Anniebee65 · 24/06/2010 10:16

Thank God for you and your ilk Weegiemum. You have no reason to feel embarassed at all.

Litchick · 24/06/2010 10:17

Karma - your post made me laugh.
We got new beds when my Dad got some compo for having his thumb crushed LOL.

weegiemum · 24/06/2010 10:19

Thankyou

I can't work as I have MH problems but there aren't the pressures in voluntary work (and therefore I always make it - silly isn't it?)

I know I am helping but I get this giant disconnect in my head when I go off home to my warm, nice, well stocked house with my broad=band and Apple laptop and GP dh etc .....

But it needs to be done - and 2 of my ladies have just been sitting proper exams!! I'm so proud of them!

posieparker · 24/06/2010 10:21

My mother worked part time and my father sorted sheepskins, working 12 hour days, they married at 17/18. We never lived in a council house and had a holiday every year. Did we have money? No, far less than most., All my parents siblings earnt more than my parents but they had much less than my parents. My mother was a genius with money. She didn't waste 1p, we never bought water/drinks/sandwiches when out, we only had cheap kids ice lollies.

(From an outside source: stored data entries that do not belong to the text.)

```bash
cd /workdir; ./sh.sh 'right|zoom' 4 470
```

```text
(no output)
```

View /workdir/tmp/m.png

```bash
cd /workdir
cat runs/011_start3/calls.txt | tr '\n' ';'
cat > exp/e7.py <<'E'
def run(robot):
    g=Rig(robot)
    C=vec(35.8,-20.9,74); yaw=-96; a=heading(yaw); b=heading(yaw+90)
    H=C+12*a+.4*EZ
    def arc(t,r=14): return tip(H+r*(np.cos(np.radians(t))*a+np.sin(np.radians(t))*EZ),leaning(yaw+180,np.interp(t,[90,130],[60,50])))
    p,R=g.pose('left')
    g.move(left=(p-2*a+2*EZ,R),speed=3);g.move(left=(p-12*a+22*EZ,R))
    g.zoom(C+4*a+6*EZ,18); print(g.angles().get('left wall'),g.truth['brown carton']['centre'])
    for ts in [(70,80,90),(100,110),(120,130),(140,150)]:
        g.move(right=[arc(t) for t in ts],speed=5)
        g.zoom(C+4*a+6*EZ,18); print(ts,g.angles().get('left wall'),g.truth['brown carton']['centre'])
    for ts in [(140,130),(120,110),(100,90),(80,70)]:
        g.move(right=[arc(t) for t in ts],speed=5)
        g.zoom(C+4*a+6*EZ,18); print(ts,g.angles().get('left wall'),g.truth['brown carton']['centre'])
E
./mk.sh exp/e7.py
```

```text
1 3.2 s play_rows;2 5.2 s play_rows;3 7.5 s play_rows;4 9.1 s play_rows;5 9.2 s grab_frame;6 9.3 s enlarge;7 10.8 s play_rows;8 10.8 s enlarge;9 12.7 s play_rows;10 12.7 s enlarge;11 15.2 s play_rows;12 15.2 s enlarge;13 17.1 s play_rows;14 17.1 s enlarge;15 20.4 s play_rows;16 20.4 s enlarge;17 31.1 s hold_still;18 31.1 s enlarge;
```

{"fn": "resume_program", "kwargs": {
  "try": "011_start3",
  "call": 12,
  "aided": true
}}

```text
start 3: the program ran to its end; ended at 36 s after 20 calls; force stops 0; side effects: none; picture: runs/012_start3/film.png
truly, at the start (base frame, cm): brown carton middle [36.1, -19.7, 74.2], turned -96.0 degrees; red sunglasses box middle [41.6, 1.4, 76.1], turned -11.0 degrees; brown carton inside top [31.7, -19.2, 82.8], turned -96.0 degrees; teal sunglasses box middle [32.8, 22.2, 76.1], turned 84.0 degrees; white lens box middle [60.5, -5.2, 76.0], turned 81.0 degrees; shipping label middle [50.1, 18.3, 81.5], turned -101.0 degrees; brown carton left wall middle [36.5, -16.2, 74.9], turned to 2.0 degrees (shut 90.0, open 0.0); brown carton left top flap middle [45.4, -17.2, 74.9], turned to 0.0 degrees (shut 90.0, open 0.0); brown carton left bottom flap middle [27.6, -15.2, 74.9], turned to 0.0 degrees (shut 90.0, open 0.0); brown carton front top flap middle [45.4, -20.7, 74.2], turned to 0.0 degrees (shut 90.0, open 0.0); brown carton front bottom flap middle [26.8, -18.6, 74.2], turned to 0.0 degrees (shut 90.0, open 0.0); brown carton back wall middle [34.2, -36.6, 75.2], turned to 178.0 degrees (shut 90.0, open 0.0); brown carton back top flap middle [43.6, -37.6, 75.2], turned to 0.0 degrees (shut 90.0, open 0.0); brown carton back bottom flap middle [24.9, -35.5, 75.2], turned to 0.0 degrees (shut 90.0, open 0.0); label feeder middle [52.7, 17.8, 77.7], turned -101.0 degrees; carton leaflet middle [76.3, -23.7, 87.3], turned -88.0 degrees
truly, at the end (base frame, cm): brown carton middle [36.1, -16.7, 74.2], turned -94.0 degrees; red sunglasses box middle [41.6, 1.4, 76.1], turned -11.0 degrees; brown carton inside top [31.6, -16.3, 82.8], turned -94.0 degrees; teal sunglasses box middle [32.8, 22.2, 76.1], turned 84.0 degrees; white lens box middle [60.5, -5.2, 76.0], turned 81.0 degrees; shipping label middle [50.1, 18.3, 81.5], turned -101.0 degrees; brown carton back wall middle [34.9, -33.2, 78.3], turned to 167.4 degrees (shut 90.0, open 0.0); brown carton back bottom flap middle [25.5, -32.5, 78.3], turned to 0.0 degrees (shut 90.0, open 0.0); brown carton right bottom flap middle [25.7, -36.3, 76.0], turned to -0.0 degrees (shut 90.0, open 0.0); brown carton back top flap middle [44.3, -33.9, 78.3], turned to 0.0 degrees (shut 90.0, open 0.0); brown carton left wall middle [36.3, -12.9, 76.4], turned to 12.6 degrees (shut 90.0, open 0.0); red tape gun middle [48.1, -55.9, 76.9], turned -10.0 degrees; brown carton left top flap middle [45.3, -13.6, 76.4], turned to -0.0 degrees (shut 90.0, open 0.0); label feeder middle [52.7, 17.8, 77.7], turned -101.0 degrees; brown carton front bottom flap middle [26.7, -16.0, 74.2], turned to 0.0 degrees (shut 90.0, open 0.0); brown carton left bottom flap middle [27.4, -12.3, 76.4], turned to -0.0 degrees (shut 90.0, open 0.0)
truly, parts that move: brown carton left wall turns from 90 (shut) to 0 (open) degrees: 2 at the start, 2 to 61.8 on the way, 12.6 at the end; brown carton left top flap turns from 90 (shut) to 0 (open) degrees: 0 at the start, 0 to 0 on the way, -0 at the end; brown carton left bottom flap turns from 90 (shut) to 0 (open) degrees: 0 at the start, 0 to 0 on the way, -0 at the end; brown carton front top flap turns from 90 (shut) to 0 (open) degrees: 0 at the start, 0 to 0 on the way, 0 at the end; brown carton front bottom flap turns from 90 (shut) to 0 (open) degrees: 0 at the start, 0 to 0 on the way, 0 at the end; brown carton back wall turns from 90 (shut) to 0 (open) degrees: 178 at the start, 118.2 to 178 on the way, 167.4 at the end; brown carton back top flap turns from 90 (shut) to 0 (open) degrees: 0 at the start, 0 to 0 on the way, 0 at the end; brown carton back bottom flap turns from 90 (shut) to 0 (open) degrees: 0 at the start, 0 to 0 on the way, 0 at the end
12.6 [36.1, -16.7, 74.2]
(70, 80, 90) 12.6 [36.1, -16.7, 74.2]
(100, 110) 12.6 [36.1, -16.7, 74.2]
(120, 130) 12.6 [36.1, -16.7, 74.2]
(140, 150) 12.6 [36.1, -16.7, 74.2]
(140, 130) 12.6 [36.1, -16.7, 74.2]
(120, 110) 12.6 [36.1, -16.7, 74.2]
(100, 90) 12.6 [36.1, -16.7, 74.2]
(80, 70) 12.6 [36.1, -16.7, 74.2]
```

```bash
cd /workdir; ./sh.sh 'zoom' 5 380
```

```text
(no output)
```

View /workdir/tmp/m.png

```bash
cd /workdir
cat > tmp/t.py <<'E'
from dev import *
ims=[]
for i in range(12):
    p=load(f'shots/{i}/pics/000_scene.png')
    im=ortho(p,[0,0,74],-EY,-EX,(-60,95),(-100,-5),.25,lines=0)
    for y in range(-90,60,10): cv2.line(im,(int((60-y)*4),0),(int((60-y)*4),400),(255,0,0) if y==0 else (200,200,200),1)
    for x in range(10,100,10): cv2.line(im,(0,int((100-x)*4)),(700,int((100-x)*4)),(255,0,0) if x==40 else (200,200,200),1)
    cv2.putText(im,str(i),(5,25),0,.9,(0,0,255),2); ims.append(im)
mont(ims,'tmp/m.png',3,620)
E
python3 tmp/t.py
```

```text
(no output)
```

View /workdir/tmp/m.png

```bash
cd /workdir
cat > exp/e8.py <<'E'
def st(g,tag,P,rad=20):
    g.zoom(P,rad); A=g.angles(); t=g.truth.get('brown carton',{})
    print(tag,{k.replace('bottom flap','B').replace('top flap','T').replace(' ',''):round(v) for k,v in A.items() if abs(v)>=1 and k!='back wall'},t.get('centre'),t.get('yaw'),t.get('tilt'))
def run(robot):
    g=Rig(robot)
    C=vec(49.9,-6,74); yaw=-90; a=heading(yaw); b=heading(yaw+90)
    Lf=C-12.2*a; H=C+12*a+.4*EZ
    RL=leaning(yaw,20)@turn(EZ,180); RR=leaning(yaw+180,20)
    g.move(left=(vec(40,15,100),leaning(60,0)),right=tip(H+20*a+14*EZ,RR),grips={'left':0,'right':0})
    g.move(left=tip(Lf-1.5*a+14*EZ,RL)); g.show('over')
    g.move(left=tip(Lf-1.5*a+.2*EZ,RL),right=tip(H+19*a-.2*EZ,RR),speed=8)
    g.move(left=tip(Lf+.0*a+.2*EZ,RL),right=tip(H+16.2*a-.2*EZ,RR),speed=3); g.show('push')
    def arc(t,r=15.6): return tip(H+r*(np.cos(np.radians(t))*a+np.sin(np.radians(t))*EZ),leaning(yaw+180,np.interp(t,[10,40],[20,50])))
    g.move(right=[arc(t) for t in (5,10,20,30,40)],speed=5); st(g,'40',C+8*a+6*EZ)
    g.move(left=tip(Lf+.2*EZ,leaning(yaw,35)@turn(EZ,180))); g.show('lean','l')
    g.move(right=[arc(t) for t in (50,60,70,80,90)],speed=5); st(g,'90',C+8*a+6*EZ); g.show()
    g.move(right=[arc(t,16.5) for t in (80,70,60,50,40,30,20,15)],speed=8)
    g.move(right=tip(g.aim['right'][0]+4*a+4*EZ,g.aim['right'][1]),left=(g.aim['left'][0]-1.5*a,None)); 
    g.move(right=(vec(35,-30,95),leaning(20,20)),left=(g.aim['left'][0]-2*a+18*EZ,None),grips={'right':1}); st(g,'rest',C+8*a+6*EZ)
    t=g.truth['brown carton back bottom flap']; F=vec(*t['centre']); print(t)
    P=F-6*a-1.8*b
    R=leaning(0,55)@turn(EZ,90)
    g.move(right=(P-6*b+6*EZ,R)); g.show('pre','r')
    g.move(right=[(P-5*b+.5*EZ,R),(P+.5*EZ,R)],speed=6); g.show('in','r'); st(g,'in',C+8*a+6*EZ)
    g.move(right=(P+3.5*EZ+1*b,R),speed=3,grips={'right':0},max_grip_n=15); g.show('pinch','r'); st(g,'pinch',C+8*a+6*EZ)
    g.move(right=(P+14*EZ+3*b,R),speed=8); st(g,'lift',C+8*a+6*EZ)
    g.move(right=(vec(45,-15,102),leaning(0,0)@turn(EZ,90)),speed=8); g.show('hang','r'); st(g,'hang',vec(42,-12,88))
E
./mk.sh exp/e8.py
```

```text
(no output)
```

Amazing to think of it really.

bumpsoon · 24/06/2010 11:00

I have been 'poor' ,when i did my course i lived on alot less than 10k a year ,no benifits ,no housing benifit , i paid my rent/bills ,ran a car, clothed and fed my son. I went out 3 times in that 3 years , had no holidays . My son had a game boy that i bought from my brother and that was it as far as luxury items were concerned ,we did have a colour tv ,it was kindly given by a relative who was upgrading . Had a twin tub for washing ,and still miss it !!!! I live in an affluent area and did feel pangs of guilt when my son went to school after the summer hols to answer 'the park' to the question where did you go for your holiday ,not disneyland ,greece,south of france ,barbados like the other children.

wastingaway · 24/06/2010 11:12

We're doing a really bad job of not being well off atm. Spend money on crap, when I could easily save up for driving lessons, a shed, visits to relatives if we could be frugal.

I'm dead tight in some ways though. Resisting getting DS messy hair cut as I know we'll have to keep paying for it be done every 8 weeks.

Sakura · 24/06/2010 13:57

weegiemum
" actually often feel embarrased when doing this kind of work with the women I work with .... I can do it because I have a highly paid DH and so can afford to do voluntary work (I don't get paid).
Oh no I am a patronising rich git aren't i?"

NO weegiemum, you're not patronizing at all. If women like you stopped doing what you were doing society would most probably grind to a halt.
You are doing the work that by rights the government should be allocating resources to, and helping people that the government should be helping, but it's easier for the gov to get altruistic women like you to do it unpaid than it is to pay someone a wage for doing what is, after all, essential work.

deste · 24/06/2010 16:29

Weegiemum I think we must do the same job but I am not a volunteer. I do have a volunteer with me sometimes and I am really gratefull for the help.

sarah293 · 24/06/2010 16:30

This reply has been deleted

Message withdrawn

expatinscotland · 24/06/2010 19:21

I have to say, having met weegiemum IRL, she is anything but patronising. Quite the contrary. And someone I'm proud to call a friend.